Predicate calculus-is there a way to prove that a false term can implicate anything and is therefore true? I'm currently trying to solve the following:
(∃x(¬A(x))) → [∀x    (A(x)) → B(z)   ]
using only the rules of predicate and propositional calculus. I've had a few stabs at the problem. My chief idea has to do with the A(x) statements. I understand that if there exists at least one false A(x), then A(x) is not all true. I understand that falsities can imply anything. How do I join these two ideas together with the proper formal logical notation?
For example, I first assume:
(∃x(¬A(x))) 
which means:
    [∀x    (A(x)) → B(z)   ]           (=> E)

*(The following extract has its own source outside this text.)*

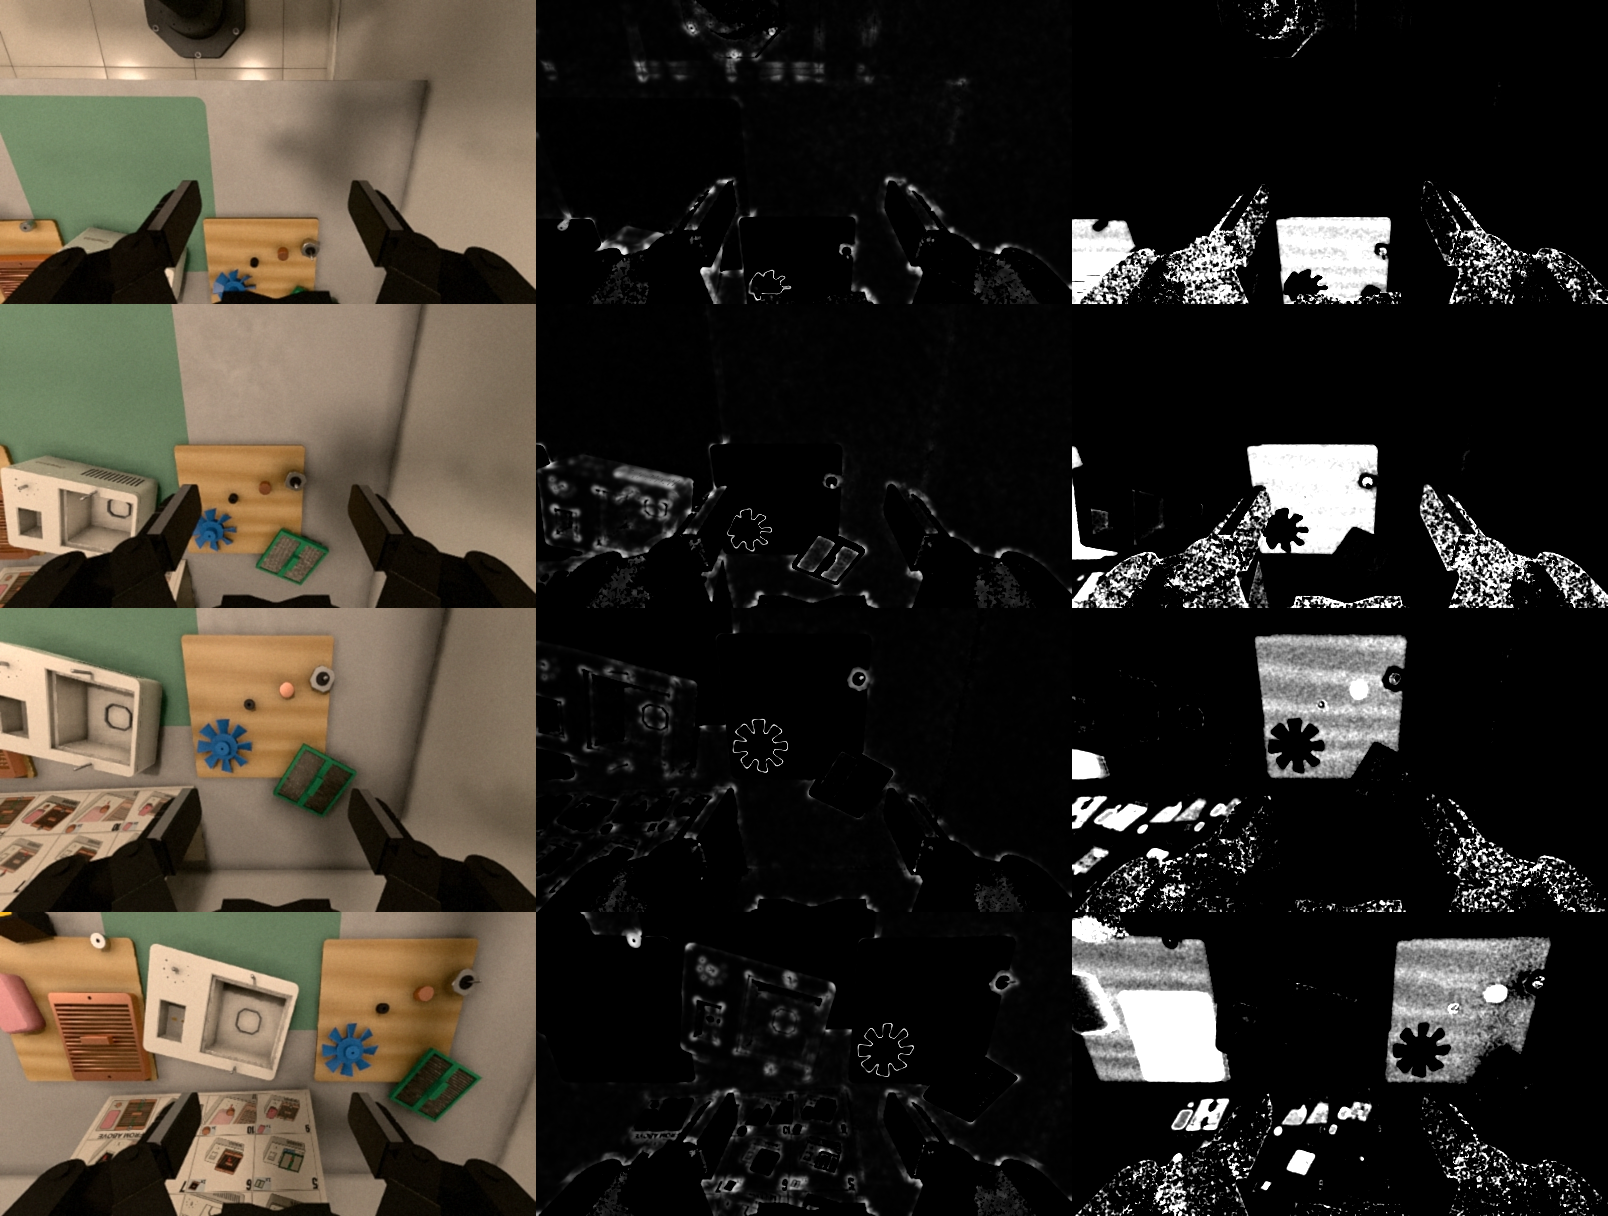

        [∀x    (A(x))]              (assume)
        A(a)                        (∀E)
        F

So I have proved it's false. Now what?
I realise that there is a very good chance I am barking up the wrong tree but I cannot see any other way to prove this. B(z) is totally unrelated to A(z) and while existential elimination will let me arrive at a "q" statement, I do not see how I can get "q" from the other two terms. 
 A: You're being a bit inconsistent with parenthesis in the statement you're trying to prove, and maybe your notation is a bit unclear. But the idea is correct.
What you're basically relying on is the DeMorgan theorem for quantifiers, that is the fact that $\exists x(\neg\phi(x)) \leftrightarrow \neg\forall x(\phi(x))$. The proof may be a bit difficult to word in a natural way since we're doing a conditional proof twice and also in doing that we're throwing in an assumption that we're using in RAA. 
In addition it might seem a bit odd too that we assume something that directly contradicts what we're already have assumed, but that's perfectly allowed.
If we write it using symbols instead it may be a bit more "clear":
$$\begin{align}
\tag{1}\exists x(\neg A(x)), \forall x(A(x))&\vdash \exists x(\neg A(x))
&\text{ Assumption}\\
\tag{2}\exists x(\neg A(x)), \forall x(A(x))&\vdash \neg\forall x(A(x))
&\text{ Assumption}\\ \tag{3}\exists x(\neg A(x)), \forall x(A(x))&\vdash \forall x(A(x))
&\text{ DeMorgan(1)}\\
\tag{4}\exists x(\neg A(x)), \forall x(A(x))&\vdash B(z)
&\text{ RAA(2,3)}\\
\tag{5}\exists x(\neg A(x))&\vdash\forall x(A(x)) \rightarrow B(z)
&\text{ Cond(4)}\\
\tag{6}&\vdash \exists x(\neg A(x)) \rightarrow (\forall x(A(x)
 \rightarrow B(z))
&\text{ Cond(5)}
\end{align}$$
To be clear here, in formal logic we're not concerned with statements being true or false, we're concerned with statements being proved (possibly under a set of conditions to the left of $\vdash$ symbol). What RAA then is about is that if we have proven $\phi$ and $\neg\phi$ we can conclude $\psi$.
A: Here is a natural deduction proof (somehow informally stated). The details of the proof may vary according to how exactly your proof system is stated, but the following derivation should offer a good blueprint for adapting it to various proof systems.
The goal is to prove: $(\,\exists x\ \lnot A(x)\,)\ \to\ [ \,(\forall x\ A(x))\to B(z) \,]$.
1) Assume $\exists x\ \lnot A(x)$.
Now the goal is to prove: $(\forall x\ A(x))\to B(z)$ from assumption 1).
2) Assume  $\forall x\ A(x)$.
Now the goal is to prove: $B(z)$ from assumptions 1) and 2).
3) From 1), by instantiation of a existentially quantified formula, you get: $\lnot A(t)$, where $t$ is a term not appearing in the proof so far.
4) From 2), by instantiation of a universally quantified formula, you get $A(t)$.
5) From 4), by inserting a disjunction, you get $A(t)\lor B(z)$.
6) From 3) and 5), by "disjunctive syllogism", you get $B(z)$.
Now you discharge the assumption and you get the desired result, i.e.
7) By discharging assumption 2), you get: $(\forall x\ A(x))\to B(z)$.
8) By discharging assumption 1), you get: $(\,\exists x\ \lnot A(x)\,)\ \to\ [ \,(\forall x\ A(x))\to B(z) \,]$.